Of the 482 households in 2000, 33.2% had children under the age of 18 living with them, 60.0% were married couples living together, 9.3% had a female householder with no husband present, and 25.5% were non-families. 19.5% of households were one person and 9.5% were one person aged 65 or older. The average household size was 2.69 and the average family size was 3.09.

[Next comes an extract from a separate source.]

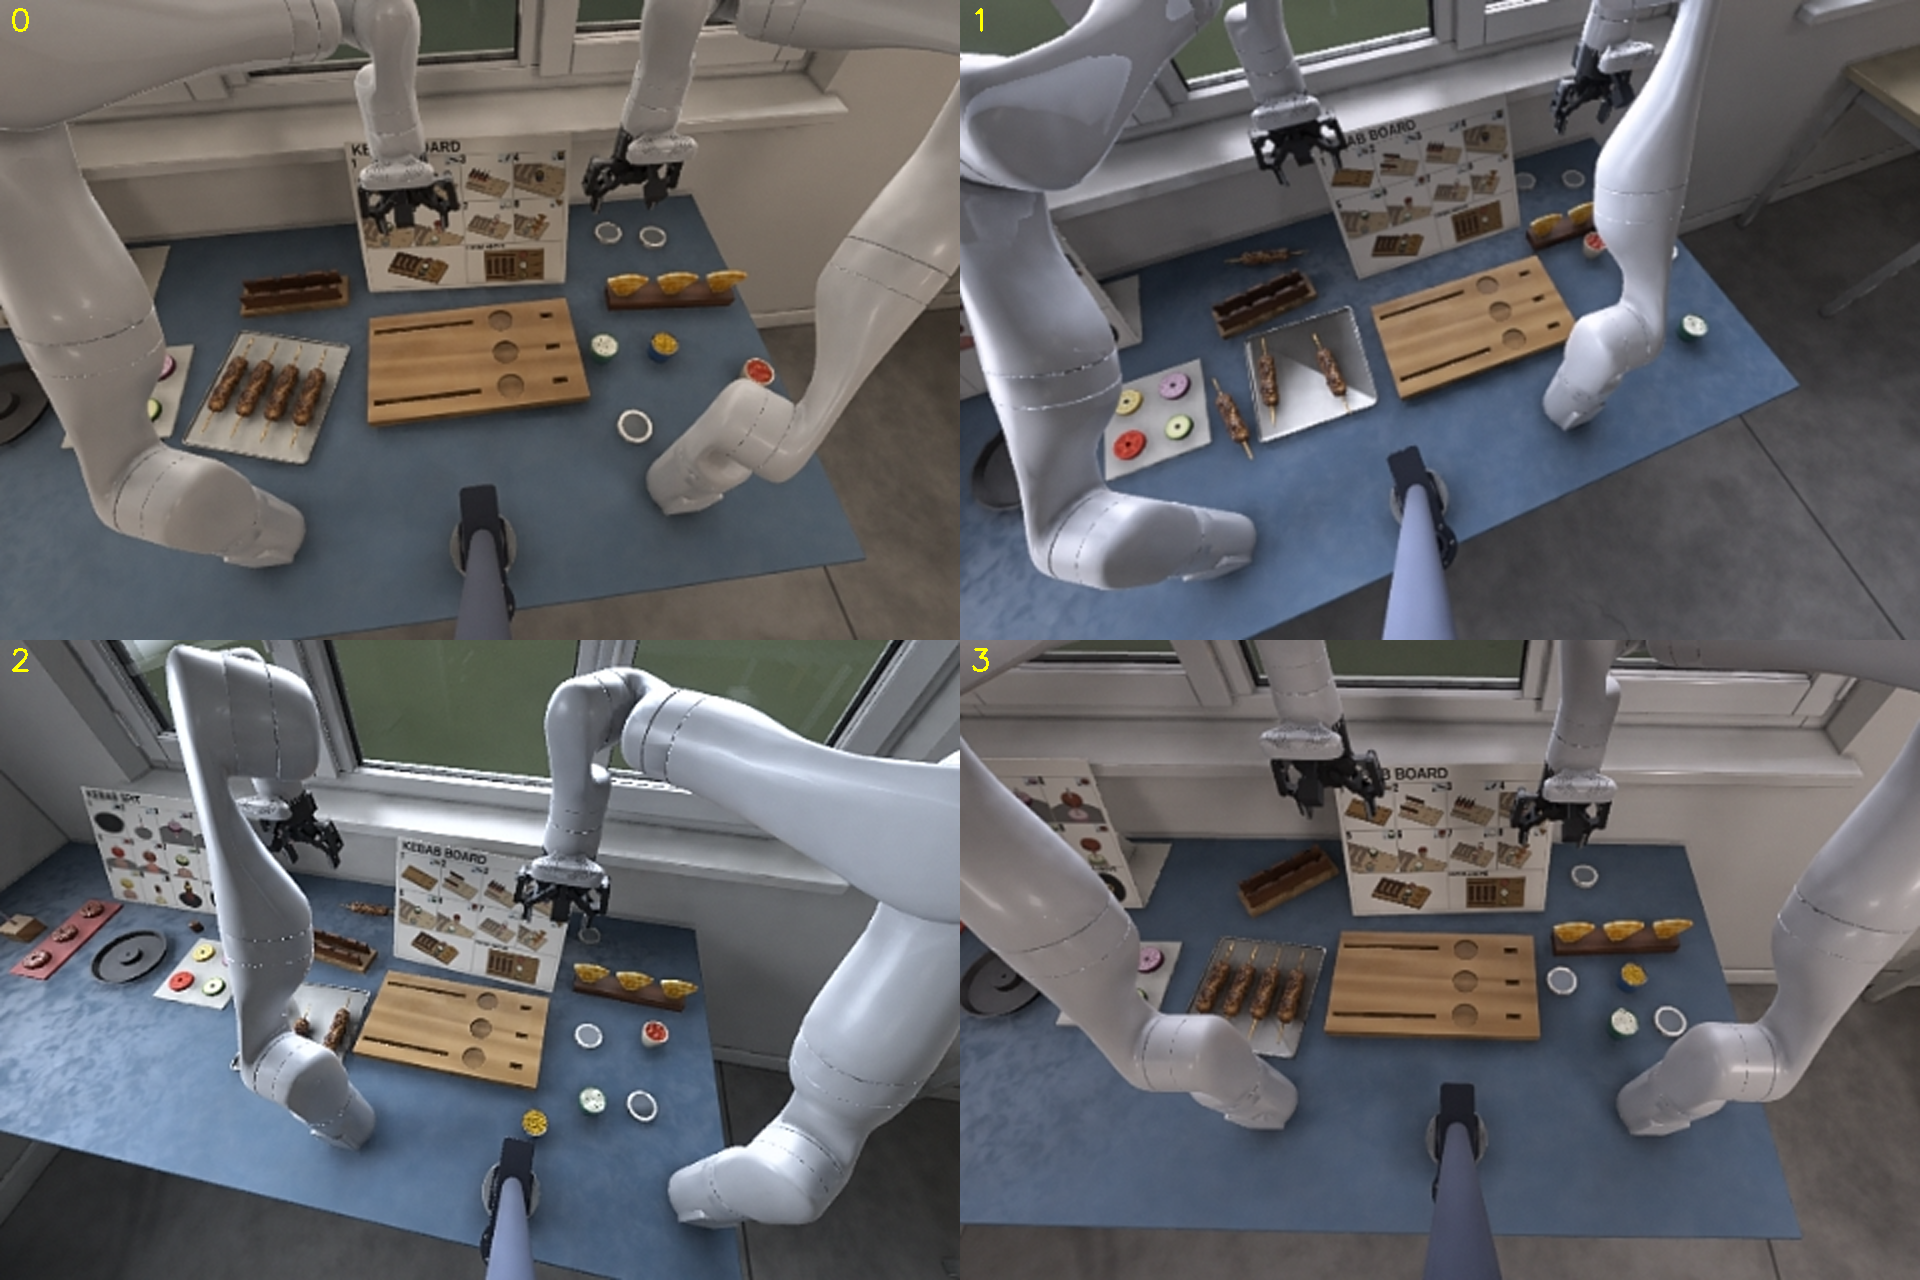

The age distribution in 2000 was 26.0% under the age of 18, 6.3% from 18 to 24, 29.4% from 25 to 44, 23.4% from 45 to 64, and 14.9% 65 or older. The median age was 38 years. For every 100 females, there were 92.9 males. For every 100 females age 18 and over, there were 95.5 males.

In 2000, the median household income was $31,625 and the median family income was $33,393. Males had a median income of $26,602 versus $20,313 for females. The per capita income for the town was $15,832. About 6.8% of families and 8.0% of the population were below the poverty line, including 9.6% of those under age 18 and 4.9% of those age 65 or over.